JAKARTA(BangsaOnline) Polda Metro Jaya
menetapkan Sitok Srengenge sebagai tersangka dalam kasus perbuatan tidak
menyenangkan terhadap seorang mahasiswi Universitas Indonesia, RW.
"Akhirnya
polisi telah menemukan bukti-bukti yang cukup. Penyidik telah
menetapkan SS sebagai tersangka," ujar Direktur Reserse Kriminal Umum
Polda Metro Jaya Komisaris Besar Polisi Heru Pranoto di Mapolda Metro
Jaya, Senin (6/10/2014).
Heru menjelaskan, untuk kasus ini,
polisi telah memeriksa 11 saksi, termasuk saksi ahli. Polisi memerlukan
keterangan dari beberapa saksi ahli untuk menguji pasal yang dikenakan.

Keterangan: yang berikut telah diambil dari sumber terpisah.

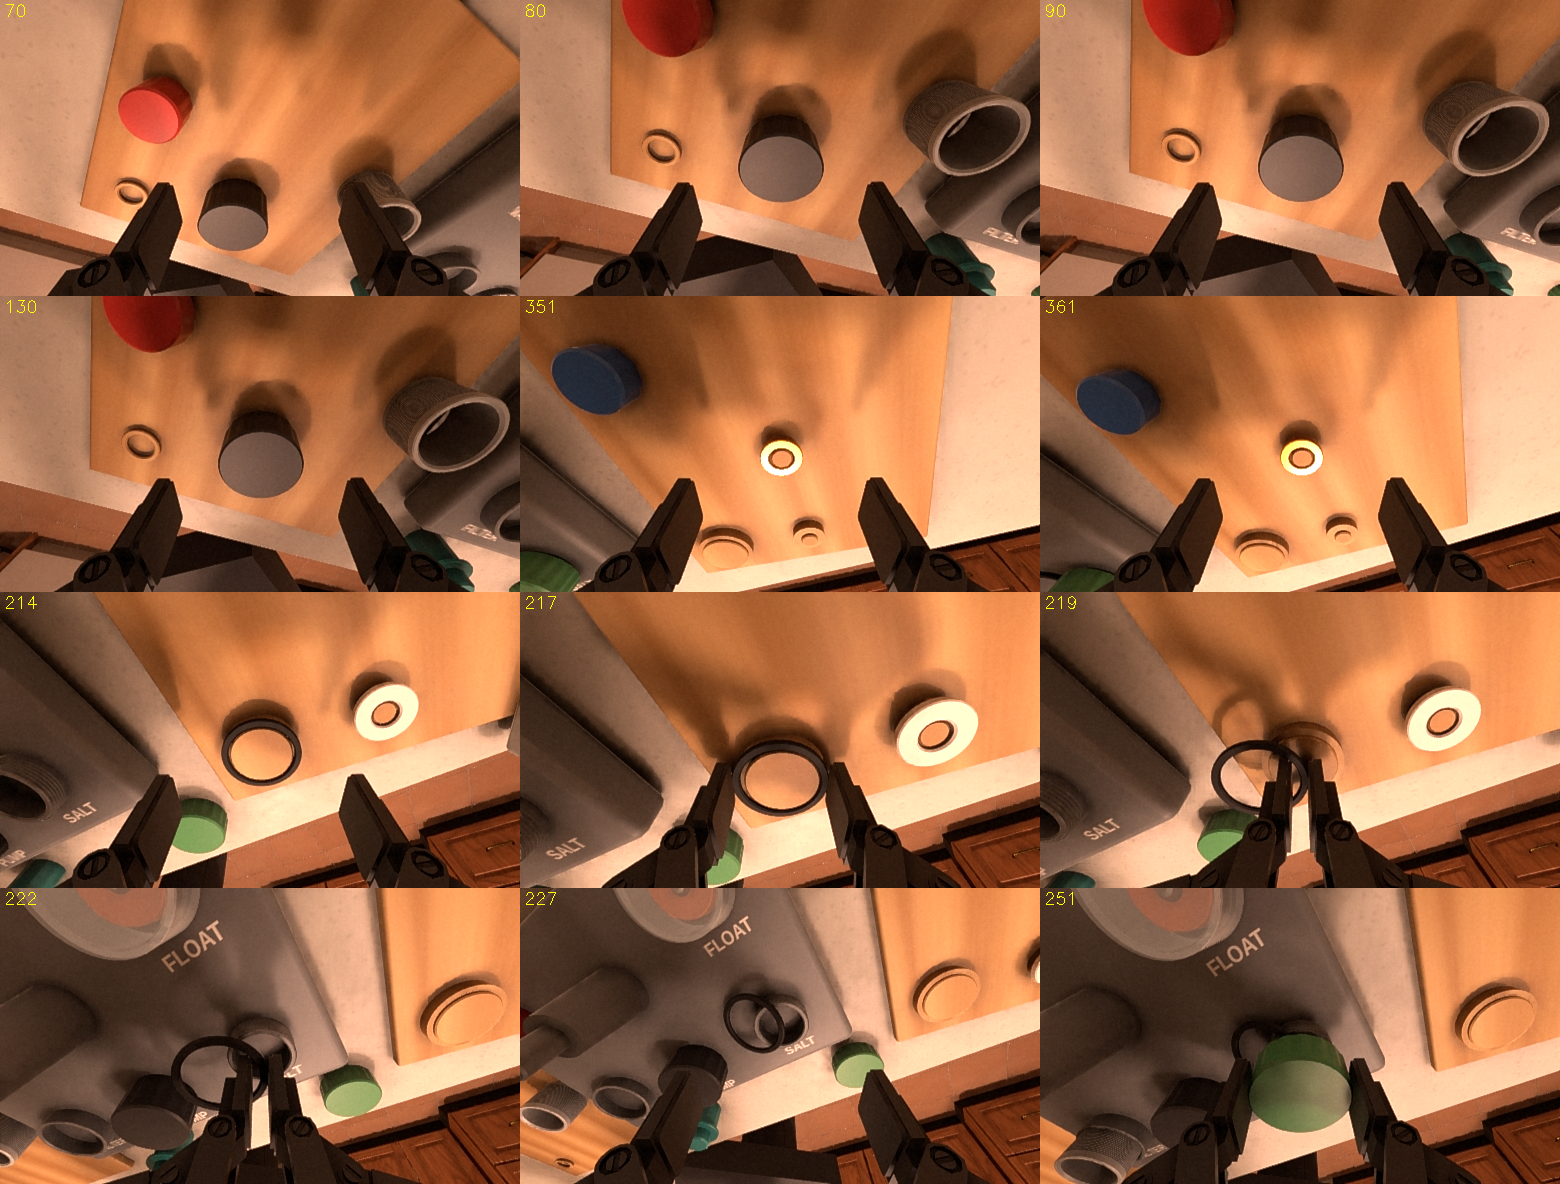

Saksi ahli yang diperiksa terdiri atas kriminolog, ahli hukum pidana,
psikolog, psikiater, dan juga ahli antropologi.
Hari ini, surat
pemanggilan sebagai tersangka terhadap Sitok Srengenge telah dikirimkan.
Surat itu menjadwalkan pemeriksaan Sitok untuk tiga hari ke depan.
Sitok
dikenai Pasal 335 KUHP tentang Perbuatan Tidak Menyenangkan, Pasal 286
KUHP tentang Kejahatan Terhadap Kesusilaan, dan Pasal 294 KUHP tentang
Pencabulan. Sitok diancam hukuman di atas 5 tahun penjara.
Mahasiswi
UI, RW, melaporkan Sitok ke Polda Metro Jaya pada November 2013. Kuasa
hukum RW, Iwan Pangka, mengatakan, pertemuan keduanya berawal dari
keikutsertaan Sitok ketika diminta menjadi juri pada sebuah acara di
kampus RW pada Desember 2012.
Beberapa bulan kemudian, Sitok
menghubungi RW. Hubungan mereka pun semakin intim. Hubungan itu pada
akhirnya menyebabkan RW hamil dan melahirkan seorang bayi. Pelapor kemudian mengadukan hal itu ke
polisi karena menilai Sitok tidak mau bertanggung jawab.
Penyidik
Polda Metro Jaya sempat akan menghentikan kasus dugaan perbuatan tidak
menyenangkan Sitok Srengenge terhadap RW. Penyidik kesulitan dalam
mencari alat bukti atas tuduhan korban RW terhadap Sitok.